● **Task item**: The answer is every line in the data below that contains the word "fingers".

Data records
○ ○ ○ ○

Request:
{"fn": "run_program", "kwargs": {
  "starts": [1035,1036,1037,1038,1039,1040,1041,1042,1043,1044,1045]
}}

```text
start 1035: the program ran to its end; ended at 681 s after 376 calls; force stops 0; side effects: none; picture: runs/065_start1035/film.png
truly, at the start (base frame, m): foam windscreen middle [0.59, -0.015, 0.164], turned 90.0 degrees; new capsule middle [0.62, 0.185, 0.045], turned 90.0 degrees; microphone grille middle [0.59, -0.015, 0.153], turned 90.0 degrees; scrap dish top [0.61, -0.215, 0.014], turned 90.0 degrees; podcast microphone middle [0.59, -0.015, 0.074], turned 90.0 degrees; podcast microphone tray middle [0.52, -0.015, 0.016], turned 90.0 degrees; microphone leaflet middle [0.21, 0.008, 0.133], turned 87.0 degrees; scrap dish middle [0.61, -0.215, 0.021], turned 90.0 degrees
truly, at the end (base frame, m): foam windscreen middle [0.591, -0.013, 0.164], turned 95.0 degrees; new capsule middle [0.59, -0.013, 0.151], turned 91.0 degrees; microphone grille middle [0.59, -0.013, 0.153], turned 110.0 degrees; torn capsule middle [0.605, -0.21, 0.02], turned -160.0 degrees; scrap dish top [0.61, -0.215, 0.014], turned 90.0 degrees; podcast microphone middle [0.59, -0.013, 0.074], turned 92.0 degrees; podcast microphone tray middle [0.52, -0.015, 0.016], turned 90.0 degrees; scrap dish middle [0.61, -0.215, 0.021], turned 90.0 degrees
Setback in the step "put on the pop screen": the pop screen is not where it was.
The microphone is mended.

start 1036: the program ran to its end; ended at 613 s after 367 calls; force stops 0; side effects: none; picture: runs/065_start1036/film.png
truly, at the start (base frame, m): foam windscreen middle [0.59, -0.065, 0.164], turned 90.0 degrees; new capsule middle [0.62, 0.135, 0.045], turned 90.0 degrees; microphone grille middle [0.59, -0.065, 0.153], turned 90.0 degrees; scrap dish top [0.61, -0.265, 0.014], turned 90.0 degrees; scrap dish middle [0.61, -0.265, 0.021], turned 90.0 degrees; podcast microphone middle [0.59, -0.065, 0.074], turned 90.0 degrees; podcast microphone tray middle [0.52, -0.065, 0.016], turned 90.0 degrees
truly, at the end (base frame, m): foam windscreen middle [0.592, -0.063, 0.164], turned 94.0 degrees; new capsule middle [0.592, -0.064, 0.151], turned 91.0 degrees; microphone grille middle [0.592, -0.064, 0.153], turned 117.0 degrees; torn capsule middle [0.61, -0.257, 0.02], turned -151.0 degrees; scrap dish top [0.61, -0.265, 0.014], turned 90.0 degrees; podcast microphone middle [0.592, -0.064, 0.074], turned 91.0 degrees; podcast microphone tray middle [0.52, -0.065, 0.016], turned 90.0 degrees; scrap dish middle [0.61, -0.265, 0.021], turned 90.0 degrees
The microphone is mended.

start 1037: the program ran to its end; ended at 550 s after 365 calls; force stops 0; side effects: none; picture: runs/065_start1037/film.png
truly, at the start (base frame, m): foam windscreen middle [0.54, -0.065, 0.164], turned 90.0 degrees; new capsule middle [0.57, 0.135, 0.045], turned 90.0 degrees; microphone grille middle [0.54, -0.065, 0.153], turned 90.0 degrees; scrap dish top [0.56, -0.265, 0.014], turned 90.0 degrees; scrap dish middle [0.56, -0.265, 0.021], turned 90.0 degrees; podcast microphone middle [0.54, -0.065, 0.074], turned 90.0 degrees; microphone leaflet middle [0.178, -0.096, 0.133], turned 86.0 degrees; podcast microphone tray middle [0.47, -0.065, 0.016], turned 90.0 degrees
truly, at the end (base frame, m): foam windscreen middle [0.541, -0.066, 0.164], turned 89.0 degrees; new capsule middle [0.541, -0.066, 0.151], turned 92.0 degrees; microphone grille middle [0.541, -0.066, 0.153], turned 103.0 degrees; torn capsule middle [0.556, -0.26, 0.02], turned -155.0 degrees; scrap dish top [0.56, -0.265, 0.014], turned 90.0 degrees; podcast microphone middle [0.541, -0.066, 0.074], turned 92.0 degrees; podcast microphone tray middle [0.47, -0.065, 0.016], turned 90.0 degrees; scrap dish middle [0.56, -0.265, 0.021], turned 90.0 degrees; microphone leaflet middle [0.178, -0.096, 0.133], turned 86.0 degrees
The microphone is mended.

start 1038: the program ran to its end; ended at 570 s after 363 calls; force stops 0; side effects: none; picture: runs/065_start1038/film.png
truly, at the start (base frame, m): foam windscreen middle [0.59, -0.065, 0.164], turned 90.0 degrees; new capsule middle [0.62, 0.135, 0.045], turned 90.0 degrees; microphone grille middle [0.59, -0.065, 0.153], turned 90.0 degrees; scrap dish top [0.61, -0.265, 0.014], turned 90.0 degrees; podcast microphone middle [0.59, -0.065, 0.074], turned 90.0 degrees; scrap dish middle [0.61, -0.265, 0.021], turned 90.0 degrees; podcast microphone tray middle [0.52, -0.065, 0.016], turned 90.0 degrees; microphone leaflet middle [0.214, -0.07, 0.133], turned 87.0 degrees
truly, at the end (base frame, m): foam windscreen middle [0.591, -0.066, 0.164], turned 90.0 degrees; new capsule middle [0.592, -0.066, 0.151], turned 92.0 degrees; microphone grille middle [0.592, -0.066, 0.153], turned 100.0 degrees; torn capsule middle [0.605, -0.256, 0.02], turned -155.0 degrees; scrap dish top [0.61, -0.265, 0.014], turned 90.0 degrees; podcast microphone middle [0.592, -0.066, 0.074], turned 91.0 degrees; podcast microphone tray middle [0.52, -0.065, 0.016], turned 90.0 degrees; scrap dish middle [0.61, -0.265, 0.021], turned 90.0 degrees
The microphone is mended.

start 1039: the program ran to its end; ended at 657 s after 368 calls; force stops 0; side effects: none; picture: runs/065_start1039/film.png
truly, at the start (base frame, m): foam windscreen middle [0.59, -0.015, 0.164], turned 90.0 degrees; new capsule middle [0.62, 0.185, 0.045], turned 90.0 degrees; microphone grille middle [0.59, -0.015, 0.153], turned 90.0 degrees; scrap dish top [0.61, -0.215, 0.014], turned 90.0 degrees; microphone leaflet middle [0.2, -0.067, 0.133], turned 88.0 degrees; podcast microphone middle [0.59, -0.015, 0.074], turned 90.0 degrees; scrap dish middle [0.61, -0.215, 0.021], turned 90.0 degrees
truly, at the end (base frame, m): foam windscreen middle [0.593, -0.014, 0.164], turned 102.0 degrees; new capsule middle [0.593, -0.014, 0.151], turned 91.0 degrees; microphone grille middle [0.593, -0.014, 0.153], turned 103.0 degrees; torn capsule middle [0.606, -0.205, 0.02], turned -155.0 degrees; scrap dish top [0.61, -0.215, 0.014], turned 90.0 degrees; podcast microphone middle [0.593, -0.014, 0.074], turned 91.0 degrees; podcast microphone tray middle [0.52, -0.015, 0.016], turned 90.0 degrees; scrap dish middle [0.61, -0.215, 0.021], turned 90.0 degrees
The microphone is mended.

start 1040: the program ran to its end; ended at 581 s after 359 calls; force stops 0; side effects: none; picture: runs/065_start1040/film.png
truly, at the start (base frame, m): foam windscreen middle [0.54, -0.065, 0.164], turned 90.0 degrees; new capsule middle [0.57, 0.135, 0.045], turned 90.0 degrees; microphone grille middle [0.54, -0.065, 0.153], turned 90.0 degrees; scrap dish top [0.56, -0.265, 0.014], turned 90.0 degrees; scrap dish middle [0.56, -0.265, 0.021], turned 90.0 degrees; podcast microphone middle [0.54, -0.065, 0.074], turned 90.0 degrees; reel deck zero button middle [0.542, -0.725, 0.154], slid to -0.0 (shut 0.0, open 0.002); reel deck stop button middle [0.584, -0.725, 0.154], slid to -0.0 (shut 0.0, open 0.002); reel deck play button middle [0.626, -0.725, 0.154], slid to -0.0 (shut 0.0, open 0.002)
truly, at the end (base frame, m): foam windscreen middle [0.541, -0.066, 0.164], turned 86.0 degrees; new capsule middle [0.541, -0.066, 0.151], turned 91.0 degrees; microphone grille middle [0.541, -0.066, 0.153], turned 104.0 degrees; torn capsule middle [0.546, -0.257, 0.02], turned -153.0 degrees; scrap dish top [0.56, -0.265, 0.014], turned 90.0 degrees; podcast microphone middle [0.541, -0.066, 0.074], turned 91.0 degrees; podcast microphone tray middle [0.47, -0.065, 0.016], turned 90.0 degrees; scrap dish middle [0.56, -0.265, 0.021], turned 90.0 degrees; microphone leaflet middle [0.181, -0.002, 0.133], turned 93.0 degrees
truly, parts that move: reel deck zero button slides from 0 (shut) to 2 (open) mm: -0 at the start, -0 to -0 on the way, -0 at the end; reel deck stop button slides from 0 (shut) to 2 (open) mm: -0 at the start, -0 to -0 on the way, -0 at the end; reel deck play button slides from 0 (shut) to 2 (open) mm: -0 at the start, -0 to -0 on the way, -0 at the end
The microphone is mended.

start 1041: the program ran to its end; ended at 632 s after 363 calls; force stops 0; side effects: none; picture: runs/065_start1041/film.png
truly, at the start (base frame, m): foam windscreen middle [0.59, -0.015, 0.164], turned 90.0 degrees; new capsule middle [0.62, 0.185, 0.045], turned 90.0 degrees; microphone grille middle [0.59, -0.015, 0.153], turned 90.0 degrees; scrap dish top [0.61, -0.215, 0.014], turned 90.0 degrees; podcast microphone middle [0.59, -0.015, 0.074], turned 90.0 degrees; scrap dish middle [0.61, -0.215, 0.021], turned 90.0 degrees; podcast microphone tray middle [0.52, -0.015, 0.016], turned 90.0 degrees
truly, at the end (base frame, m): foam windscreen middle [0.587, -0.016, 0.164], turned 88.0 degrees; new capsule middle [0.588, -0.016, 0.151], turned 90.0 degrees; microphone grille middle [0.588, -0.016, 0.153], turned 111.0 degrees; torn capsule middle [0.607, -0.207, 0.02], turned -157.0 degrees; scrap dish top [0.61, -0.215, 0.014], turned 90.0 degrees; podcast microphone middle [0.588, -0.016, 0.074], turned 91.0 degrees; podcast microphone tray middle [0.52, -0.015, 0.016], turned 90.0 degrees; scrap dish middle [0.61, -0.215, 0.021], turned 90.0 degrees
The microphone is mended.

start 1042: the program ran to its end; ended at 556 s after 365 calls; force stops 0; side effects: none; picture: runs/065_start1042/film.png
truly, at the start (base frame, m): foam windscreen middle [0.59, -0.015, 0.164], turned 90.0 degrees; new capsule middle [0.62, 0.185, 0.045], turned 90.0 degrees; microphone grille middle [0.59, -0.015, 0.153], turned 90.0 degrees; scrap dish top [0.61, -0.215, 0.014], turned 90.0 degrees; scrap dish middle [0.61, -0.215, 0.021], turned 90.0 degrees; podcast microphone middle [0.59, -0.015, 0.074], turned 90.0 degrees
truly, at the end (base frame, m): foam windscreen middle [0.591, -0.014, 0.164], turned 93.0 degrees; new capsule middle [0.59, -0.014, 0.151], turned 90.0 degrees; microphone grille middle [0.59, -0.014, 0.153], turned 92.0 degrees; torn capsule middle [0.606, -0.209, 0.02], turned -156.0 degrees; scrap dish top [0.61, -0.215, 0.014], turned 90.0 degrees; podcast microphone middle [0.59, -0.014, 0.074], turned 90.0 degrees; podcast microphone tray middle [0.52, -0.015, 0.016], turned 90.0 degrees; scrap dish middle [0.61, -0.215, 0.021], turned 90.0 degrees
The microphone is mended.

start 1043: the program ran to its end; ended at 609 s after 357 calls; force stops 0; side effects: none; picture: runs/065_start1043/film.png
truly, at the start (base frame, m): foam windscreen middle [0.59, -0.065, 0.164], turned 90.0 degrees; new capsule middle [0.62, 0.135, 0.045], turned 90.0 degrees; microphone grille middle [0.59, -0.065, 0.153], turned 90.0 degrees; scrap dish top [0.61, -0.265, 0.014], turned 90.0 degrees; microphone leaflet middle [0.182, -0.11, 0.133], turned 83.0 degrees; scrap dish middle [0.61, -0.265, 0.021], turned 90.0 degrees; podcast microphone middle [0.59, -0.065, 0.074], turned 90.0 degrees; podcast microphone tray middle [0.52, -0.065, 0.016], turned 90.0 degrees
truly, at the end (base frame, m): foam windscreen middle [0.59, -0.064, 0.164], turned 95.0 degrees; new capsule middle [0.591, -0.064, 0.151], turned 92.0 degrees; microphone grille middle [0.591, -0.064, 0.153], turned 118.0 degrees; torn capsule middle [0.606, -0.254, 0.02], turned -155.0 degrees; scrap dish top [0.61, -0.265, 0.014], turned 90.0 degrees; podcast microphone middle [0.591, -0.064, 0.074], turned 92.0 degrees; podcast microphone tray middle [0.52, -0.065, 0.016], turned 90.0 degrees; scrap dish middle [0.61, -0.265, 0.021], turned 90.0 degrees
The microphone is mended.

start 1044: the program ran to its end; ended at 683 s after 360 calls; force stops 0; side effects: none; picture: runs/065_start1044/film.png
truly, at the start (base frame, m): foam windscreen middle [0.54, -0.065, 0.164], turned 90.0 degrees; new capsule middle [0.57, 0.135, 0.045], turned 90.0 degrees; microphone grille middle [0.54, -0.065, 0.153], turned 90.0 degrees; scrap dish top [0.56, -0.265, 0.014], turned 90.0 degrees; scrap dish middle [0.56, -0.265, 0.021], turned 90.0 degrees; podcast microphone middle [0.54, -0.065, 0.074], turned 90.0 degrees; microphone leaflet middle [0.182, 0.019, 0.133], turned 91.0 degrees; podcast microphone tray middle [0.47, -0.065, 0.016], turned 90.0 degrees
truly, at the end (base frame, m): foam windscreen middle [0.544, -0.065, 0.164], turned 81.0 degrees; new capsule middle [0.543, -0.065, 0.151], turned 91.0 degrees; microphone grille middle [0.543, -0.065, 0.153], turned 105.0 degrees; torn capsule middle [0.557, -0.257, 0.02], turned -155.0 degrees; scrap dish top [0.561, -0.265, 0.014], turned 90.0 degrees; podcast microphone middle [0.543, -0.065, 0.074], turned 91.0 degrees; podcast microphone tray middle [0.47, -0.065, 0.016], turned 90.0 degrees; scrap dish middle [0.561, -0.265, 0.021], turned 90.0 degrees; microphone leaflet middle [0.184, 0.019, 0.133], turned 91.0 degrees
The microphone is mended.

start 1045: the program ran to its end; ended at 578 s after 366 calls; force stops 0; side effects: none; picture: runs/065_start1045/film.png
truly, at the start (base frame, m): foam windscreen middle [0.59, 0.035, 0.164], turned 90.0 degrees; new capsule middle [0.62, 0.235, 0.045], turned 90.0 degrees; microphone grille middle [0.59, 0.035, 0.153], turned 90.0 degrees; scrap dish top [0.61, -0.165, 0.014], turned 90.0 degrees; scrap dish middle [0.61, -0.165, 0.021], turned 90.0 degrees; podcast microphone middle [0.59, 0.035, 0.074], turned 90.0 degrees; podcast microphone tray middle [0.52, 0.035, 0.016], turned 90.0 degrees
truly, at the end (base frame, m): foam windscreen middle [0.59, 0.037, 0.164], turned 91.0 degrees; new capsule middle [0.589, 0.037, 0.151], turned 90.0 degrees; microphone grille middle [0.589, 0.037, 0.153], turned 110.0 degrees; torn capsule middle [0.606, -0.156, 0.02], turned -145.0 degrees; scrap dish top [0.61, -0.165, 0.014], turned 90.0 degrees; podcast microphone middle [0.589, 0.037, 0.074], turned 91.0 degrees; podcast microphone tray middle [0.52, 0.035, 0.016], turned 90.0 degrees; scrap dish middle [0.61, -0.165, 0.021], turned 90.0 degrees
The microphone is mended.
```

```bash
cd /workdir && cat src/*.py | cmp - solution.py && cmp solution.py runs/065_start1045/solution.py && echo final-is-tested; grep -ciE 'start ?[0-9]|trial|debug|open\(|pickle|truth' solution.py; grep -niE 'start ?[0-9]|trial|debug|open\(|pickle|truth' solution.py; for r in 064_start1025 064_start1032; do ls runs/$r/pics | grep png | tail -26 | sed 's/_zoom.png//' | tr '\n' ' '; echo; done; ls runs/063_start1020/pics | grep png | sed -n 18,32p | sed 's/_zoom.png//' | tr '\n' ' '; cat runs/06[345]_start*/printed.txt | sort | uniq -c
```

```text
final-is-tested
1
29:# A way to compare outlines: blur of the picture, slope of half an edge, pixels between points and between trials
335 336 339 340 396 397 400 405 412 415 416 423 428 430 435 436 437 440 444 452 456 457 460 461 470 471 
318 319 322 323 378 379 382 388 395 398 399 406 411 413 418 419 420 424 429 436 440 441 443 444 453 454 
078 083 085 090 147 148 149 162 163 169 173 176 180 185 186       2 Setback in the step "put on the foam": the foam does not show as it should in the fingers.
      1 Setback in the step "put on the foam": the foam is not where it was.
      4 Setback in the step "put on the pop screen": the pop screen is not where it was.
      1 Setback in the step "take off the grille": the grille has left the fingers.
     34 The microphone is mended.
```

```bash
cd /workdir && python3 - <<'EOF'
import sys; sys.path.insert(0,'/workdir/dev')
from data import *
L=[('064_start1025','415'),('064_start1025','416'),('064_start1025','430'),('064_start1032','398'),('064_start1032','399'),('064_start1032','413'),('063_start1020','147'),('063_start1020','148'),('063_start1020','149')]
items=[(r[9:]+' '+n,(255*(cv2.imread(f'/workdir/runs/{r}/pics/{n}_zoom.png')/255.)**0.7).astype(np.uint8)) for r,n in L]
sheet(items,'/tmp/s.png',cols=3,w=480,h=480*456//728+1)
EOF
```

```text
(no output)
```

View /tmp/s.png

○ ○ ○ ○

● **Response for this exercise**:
078 083 085 090 147 148 149 162 163 169 173 176 180 185 186       2 Setback in the step "put on the foam": the foam does not show as it should in the fingers.
      1 Setback in the step "take off the grille": the grille has left the fingers.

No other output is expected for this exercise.